The Canary was forced to accept it had breached its standards more times than any of the 200 other publishers in Impress’ network last year, according to the regulator’s 2021 annual report.
Despite this just three complaints were received by the site in the financial year between April 2021 and March 2022, according to a list that did not see any Impress member receive a substantial number of complaints.
All three complaints received by The Canary, where staff have this year overthrown its directors to become a co-op, were either partially or fully upheld. The Canary is the fifth biggest publication regulated by Impress, with an audience of 754,504 average monthly unique visitors at the time of the report putting it just behind left-wing rival Novara Media.
The complaints were not made to Impress but were instead reported by the publication to the regulator as part of member organisations’ annual reporting on their internal governance processes.
Based on the same self-reported information, investigative outlets Expose News and Byline Investigates topped the table for most corrections published with ten each.
They were followed by Oxford-based left-wing magazine New Internationalist, which reported it had published eight corrections.
As with The Canary none of these corrections came about as a result of a complaint directed through Impress.
The data published in Impress’ 2021 annual report shows that publications covered by the Royal Charter approved regulator on the whole scored well for compliance in 2021 and 2022.
Of the 58 complaints publishers told Impress about, only 19 were upheld either fully or in part.
Sixty-six corrections were collectively published by the 200-strong network.
Of the 25 complaints received by Impress in the last financial year (some of which fell out of the scope of the scheme or related to publishers not regulated by Impress), three were considered by the regulator. Of these, one relating to the Waltham Forest Echo was upheld (although the decision was made just after the period covered by the report in April this year).

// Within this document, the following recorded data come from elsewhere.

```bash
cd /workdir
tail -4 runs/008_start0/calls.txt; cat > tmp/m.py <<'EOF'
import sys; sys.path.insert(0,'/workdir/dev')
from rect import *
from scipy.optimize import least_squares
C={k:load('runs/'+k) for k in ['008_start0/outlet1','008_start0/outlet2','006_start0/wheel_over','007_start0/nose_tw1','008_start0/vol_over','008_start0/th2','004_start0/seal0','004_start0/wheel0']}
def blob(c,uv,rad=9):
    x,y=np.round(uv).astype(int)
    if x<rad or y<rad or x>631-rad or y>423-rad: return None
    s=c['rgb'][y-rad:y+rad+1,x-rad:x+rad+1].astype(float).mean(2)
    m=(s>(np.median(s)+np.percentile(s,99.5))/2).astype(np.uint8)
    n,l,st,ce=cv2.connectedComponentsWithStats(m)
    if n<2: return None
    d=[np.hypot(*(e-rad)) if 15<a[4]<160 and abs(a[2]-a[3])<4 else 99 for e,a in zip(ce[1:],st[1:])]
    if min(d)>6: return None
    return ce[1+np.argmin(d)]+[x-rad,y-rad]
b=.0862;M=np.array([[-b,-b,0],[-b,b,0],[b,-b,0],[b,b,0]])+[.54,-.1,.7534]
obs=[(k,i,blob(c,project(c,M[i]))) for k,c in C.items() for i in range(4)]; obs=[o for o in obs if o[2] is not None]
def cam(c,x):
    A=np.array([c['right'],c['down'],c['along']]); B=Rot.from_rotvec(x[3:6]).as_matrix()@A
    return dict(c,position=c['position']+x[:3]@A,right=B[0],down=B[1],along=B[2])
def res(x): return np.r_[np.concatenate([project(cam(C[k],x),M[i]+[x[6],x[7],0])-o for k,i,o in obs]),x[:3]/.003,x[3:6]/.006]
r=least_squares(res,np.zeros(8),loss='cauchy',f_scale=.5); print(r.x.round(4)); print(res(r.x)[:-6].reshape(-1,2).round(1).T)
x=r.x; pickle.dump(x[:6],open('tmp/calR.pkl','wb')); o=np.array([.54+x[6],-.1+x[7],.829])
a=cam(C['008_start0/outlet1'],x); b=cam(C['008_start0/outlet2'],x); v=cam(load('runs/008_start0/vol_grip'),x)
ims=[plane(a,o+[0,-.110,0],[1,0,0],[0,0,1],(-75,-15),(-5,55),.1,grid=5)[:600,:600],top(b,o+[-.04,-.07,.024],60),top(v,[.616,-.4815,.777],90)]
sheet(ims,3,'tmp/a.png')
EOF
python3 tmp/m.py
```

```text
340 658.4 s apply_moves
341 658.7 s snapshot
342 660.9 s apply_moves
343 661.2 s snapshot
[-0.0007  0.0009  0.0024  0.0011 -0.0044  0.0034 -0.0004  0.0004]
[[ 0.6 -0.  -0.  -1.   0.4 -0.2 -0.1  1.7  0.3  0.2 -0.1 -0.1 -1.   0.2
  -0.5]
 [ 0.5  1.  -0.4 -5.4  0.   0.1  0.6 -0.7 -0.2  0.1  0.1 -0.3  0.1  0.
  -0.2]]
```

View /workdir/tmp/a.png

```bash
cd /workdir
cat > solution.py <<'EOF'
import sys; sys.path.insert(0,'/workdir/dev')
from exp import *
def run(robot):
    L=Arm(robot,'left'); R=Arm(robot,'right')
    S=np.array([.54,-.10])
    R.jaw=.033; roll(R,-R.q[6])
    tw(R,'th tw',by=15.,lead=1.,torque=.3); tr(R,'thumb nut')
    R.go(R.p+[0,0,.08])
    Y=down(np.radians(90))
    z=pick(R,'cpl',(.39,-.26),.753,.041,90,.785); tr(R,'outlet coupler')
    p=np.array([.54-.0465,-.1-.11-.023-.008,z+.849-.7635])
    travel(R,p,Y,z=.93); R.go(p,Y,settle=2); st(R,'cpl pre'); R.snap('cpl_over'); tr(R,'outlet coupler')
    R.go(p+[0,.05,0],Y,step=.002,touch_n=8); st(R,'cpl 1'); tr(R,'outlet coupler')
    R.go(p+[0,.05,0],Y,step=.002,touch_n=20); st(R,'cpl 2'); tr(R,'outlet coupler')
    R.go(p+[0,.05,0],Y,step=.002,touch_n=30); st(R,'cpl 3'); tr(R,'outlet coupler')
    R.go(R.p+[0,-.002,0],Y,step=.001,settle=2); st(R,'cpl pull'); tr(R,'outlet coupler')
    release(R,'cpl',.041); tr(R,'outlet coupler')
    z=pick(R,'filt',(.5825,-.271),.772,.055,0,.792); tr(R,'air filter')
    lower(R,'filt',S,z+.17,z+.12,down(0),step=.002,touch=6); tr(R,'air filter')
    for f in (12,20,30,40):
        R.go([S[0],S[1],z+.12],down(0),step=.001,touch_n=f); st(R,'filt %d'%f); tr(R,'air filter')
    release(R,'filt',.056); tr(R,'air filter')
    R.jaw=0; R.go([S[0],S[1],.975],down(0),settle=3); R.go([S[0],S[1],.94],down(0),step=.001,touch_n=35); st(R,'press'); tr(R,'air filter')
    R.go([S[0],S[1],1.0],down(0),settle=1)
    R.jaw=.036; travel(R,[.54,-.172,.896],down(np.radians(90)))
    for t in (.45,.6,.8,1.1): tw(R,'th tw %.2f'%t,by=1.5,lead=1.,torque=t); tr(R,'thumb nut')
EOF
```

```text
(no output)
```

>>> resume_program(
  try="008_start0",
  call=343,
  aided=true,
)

Of the complaints adjudicated between April 2021 and March 2022, only one, concerning an article published on left-wing politics site Skwawkbox was upheld. The article was ruled to have inaccurately implied that former Health Secretary Matt Hancock had awarded NHS contracts to "Tory donors and cronies" and Skwawkbox was required to publish a correction. NOT
Rival regulator the Independent Press Standards Organisation (IPSO), which regulates some 2,600 publications among them some of the UK’s biggest names in news such as The Daily Mail, The Sun, The Daily Mirror and The Times, received 14,355 complaints in 2021. Of these, 461 were investigated by the regulator as potentially in breach of the Editors’ Code, and 88 were upheld. Mail Online was found to have breached the code 15 times.
Newer Impress, the smaller of the UK’s two main regulators, tends to oversee small, independent publications, including hyperlocal sites and niche new media outlets such as Bellingcat.
Some 209 publications reaching 20% of the UK population are currently signed up to Impress according to the organisation’s annual report. It said membership grew 11% in the 2021/22 financial year with the local Bylines network, The Manchester Meteor and gal-dem among the newer members.
The report also found that there was a 40% decrease in complaints and a 60% decrease in complainants requesting that their complaints be escalated to Impress for investigation in 2021/22 compared to the previous 12 months.
"Regulated publishers are therefore working well to instil trust in the public through adherence to the requirements of our Standards Code and Regulatory Scheme, through using their own internal governance processes to resolve issues with readers," said the report.